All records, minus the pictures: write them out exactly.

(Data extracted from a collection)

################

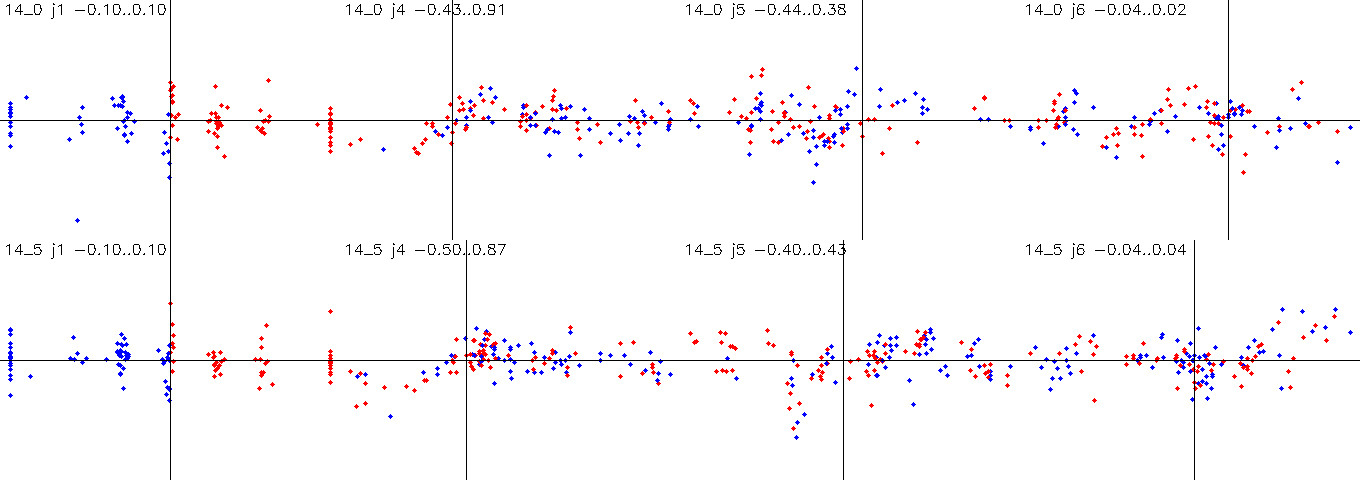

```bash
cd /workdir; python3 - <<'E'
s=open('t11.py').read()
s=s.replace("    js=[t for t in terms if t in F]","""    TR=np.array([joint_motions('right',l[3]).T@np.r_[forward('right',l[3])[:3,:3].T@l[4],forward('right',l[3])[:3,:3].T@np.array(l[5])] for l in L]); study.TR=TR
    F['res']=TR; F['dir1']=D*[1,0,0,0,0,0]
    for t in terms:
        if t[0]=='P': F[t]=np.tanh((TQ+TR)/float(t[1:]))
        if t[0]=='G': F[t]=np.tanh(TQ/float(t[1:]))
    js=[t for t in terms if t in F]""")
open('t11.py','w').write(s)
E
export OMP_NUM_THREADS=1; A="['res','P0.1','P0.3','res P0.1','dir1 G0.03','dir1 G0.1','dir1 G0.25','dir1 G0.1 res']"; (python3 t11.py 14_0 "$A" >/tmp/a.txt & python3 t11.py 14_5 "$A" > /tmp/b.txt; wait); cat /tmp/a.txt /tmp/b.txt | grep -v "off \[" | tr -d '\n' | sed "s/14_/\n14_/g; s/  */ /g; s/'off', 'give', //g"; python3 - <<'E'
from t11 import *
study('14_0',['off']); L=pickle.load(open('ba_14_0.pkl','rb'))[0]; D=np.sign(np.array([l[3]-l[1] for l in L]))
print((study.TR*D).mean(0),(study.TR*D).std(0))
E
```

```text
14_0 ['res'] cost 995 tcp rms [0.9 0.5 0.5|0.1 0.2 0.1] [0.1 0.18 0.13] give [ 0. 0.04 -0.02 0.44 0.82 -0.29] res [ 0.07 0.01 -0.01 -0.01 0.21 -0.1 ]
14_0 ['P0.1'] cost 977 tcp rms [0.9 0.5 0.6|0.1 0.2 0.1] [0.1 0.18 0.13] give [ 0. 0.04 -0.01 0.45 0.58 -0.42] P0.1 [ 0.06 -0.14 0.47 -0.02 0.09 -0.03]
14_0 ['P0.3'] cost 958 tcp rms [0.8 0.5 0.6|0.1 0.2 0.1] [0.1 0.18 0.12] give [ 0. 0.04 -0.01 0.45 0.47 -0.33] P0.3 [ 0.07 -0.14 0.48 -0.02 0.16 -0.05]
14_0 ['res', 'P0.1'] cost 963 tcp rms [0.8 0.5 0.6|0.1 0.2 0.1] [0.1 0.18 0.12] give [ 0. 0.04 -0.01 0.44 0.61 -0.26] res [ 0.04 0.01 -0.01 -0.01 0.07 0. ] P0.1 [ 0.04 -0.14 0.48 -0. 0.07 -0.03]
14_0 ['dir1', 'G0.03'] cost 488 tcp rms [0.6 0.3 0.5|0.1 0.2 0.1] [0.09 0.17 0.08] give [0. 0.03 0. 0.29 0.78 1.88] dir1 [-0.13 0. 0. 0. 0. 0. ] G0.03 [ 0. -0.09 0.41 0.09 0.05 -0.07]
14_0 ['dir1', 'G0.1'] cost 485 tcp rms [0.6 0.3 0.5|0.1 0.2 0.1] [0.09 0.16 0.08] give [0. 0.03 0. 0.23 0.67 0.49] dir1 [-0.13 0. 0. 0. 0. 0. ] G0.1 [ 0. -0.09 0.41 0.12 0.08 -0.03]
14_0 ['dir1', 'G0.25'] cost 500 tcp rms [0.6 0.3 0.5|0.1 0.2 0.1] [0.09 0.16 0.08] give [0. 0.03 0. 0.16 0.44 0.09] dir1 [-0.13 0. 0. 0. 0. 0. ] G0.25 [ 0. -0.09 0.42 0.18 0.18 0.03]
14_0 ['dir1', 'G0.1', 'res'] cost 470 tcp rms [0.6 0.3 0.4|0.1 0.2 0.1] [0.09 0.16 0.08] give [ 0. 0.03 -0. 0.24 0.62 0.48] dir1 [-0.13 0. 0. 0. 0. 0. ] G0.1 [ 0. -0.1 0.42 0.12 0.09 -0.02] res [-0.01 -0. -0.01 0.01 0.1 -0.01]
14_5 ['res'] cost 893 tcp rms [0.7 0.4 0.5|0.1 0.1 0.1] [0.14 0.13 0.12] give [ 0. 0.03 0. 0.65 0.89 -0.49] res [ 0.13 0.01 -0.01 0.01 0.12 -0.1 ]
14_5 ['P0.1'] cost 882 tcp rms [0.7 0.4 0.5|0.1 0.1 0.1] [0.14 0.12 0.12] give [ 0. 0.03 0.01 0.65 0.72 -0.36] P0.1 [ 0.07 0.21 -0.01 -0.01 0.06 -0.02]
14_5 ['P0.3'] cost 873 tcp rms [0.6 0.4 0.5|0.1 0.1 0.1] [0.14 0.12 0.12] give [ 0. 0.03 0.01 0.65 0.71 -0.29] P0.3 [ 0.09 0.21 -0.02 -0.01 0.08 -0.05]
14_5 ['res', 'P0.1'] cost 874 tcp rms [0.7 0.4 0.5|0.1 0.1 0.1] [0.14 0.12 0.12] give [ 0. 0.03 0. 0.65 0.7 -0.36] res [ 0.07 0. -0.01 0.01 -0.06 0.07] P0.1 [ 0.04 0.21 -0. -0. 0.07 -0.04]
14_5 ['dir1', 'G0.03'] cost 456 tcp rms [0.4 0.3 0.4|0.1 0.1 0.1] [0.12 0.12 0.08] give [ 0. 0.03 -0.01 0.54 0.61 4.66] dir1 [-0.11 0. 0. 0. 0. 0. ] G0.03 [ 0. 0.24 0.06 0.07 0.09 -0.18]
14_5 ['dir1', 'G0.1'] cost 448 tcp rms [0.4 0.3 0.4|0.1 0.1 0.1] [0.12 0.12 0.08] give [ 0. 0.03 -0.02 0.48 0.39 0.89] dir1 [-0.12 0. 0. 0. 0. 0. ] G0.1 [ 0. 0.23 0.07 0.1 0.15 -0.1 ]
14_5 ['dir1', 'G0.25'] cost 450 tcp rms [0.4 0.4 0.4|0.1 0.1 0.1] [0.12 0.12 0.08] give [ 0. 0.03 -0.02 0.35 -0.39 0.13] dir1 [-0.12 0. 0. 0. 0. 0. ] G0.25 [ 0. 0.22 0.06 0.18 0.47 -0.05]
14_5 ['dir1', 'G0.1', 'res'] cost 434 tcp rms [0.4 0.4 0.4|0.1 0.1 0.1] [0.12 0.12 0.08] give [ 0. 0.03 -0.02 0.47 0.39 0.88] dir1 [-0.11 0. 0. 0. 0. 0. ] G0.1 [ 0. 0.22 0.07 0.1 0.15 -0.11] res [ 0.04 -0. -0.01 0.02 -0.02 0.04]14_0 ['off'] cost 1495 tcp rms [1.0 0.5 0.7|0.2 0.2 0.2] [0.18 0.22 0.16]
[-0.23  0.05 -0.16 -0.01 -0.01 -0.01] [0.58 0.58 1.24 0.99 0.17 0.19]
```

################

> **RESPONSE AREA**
```bash
cd /workdir; python3 - <<'E'
s=open('t11.py').read()
s=s.replace("    js=[t for t in terms if t in F]","""    TR=np.array([joint_motions('right',l[3]).T@np.r_[forward('right',l[3])[:3,:3].T@l[4],forward('right',l[3])[:3,:3].T@np.array(l[5])] for l in L]); study.TR=TR
    F['res']=TR; F['dir1']=D*[1,0,0,0,0,0]
    for t in terms:
        if t[0]=='P': F[t]=np.tanh((TQ+TR)/float(t[1:]))
        if t[0]=='G': F[t]=np.tanh(TQ/float(t[1:]))
    js=[t for t in terms if t in F]""")
open('t11.py','w').write(s)
E
export OMP_NUM_THREADS=1; A="['res','P0.1','P0.3','res P0.1','dir1 G0.03','dir1 G0.1','dir1 G0.25','dir1 G0.1 res']"; (python3 t11.py 14_0 "$A" >/tmp/a.txt & python3 t11.py 14_5 "$A" > /tmp/b.txt; wait); cat /tmp/a.txt /tmp/b.txt | grep -v "off \[" | tr -d '\n' | sed "s/14_/\n14_/g; s/  */ /g; s/'off', 'give', //g"; python3 - <<'E'
from t11 import *
study('14_0',['off']); L=pickle.load(open('ba_14_0.pkl','rb'))[0]; D=np.sign(np.array([l[3]-l[1] for l in L]))
print((study.TR*D).mean(0),(study.TR*D).std(0))
E
```

```text
14_0 ['res'] cost 995 tcp rms [0.9 0.5 0.5|0.1 0.2 0.1] [0.1 0.18 0.13] give [ 0. 0.04 -0.02 0.44 0.82 -0.29] res [ 0.07 0.01 -0.01 -0.01 0.21 -0.1 ]
14_0 ['P0.1'] cost 977 tcp rms [0.9 0.5 0.6|0.1 0.2 0.1] [0.1 0.18 0.13] give [ 0. 0.04 -0.01 0.45 0.58 -0.42] P0.1 [ 0.06 -0.14 0.47 -0.02 0.09 -0.03]
14_0 ['P0.3'] cost 958 tcp rms [0.8 0.5 0.6|0.1 0.2 0.1] [0.1 0.18 0.12] give [ 0. 0.04 -0.01 0.45 0.47 -0.33] P0.3 [ 0.07 -0.14 0.48 -0.02 0.16 -0.05]
14_0 ['res', 'P0.1'] cost 963 tcp rms [0.8 0.5 0.6|0.1 0.2 0.1] [0.1 0.18 0.12] give [ 0. 0.04 -0.01 0.44 0.61 -0.26] res [ 0.04 0.01 -0.01 -0.01 0.07 0. ] P0.1 [ 0.04 -0.14 0.48 -0. 0.07 -0.03]
14_0 ['dir1', 'G0.03'] cost 488 tcp rms [0.6 0.3 0.5|0.1 0.2 0.1] [0.09 0.17 0.08] give [0. 0.03 0. 0.29 0.78 1.88] dir1 [-0.13 0. 0. 0. 0. 0. ] G0.03 [ 0. -0.09 0.41 0.09 0.05 -0.07]
14_0 ['dir1', 'G0.1'] cost 485 tcp rms [0.6 0.3 0.5|0.1 0.2 0.1] [0.09 0.16 0.08] give [0. 0.03 0. 0.23 0.67 0.49] dir1 [-0.13 0. 0. 0. 0. 0. ] G0.1 [ 0. -0.09 0.41 0.12 0.08 -0.03]
14_0 ['dir1', 'G0.25'] cost 500 tcp rms [0.6 0.3 0.5|0.1 0.2 0.1] [0.09 0.16 0.08] give [0. 0.03 0. 0.16 0.44 0.09] dir1 [-0.13 0. 0. 0. 0. 0. ] G0.25 [ 0. -0.09 0.42 0.18 0.18 0.03]
14_0 ['dir1', 'G0.1', 'res'] cost 470 tcp rms [0.6 0.3 0.4|0.1 0.2 0.1] [0.09 0.16 0.08] give [ 0. 0.03 -0. 0.24 0.62 0.48] dir1 [-0.13 0. 0. 0. 0. 0. ] G0.1 [ 0. -0.1 0.42 0.12 0.09 -0.02] res [-0.01 -0. -0.01 0.01 0.1 -0.01]
14_5 ['res'] cost 893 tcp rms [0.7 0.4 0.5|0.1 0.1 0.1] [0.14 0.13 0.12] give [ 0. 0.03 0. 0.65 0.89 -0.49] res [ 0.13 0.01 -0.01 0.01 0.12 -0.1 ]
14_5 ['P0.1'] cost 882 tcp rms [0.7 0.4 0.5|0.1 0.1 0.1] [0.14 0.12 0.12] give [ 0. 0.03 0.01 0.65 0.72 -0.36] P0.1 [ 0.07 0.21 -0.01 -0.01 0.06 -0.02]
14_5 ['P0.3'] cost 873 tcp rms [0.6 0.4 0.5|0.1 0.1 0.1] [0.14 0.12 0.12] give [ 0. 0.03 0.01 0.65 0.71 -0.29] P0.3 [ 0.09 0.21 -0.02 -0.01 0.08 -0.05]
14_5 ['res', 'P0.1'] cost 874 tcp rms [0.7 0.4 0.5|0.1 0.1 0.1] [0.14 0.12 0.12] give [ 0. 0.03 0. 0.65 0.7 -0.36] res [ 0.07 0. -0.01 0.01 -0.06 0.07] P0.1 [ 0.04 0.21 -0. -0. 0.07 -0.04]
14_5 ['dir1', 'G0.03'] cost 456 tcp rms [0.4 0.3 0.4|0.1 0.1 0.1] [0.12 0.12 0.08] give [ 0. 0.03 -0.01 0.54 0.61 4.66] dir1 [-0.11 0. 0. 0. 0. 0. ] G0.03 [ 0. 0.24 0.06 0.07 0.09 -0.18]
14_5 ['dir1', 'G0.1'] cost 448 tcp rms [0.4 0.3 0.4|0.1 0.1 0.1] [0.12 0.12 0.08] give [ 0. 0.03 -0.02 0.48 0.39 0.89] dir1 [-0.12 0. 0. 0. 0. 0. ] G0.1 [ 0. 0.23 0.07 0.1 0.15 -0.1 ]
14_5 ['dir1', 'G0.25'] cost 450 tcp rms [0.4 0.4 0.4|0.1 0.1 0.1] [0.12 0.12 0.08] give [ 0. 0.03 -0.02 0.35 -0.39 0.13] dir1 [-0.12 0. 0. 0. 0. 0. ] G0.25 [ 0. 0.22 0.06 0.18 0.47 -0.05]
14_5 ['dir1', 'G0.1', 'res'] cost 434 tcp rms [0.4 0.4 0.4|0.1 0.1 0.1] [0.12 0.12 0.08] give [ 0. 0.03 -0.02 0.47 0.39 0.88] dir1 [-0.11 0. 0. 0. 0. 0. ] G0.1 [ 0. 0.22 0.07 0.1 0.15 -0.11] res [ 0.04 -0. -0.01 0.02 -0.02 0.04]14_0 ['off'] cost 1495 tcp rms [1.0 0.5 0.7|0.2 0.2 0.2] [0.18 0.22 0.16]
[-0.23  0.05 -0.16 -0.01 -0.01 -0.01] [0.58 0.58 1.24 0.99 0.17 0.19]
```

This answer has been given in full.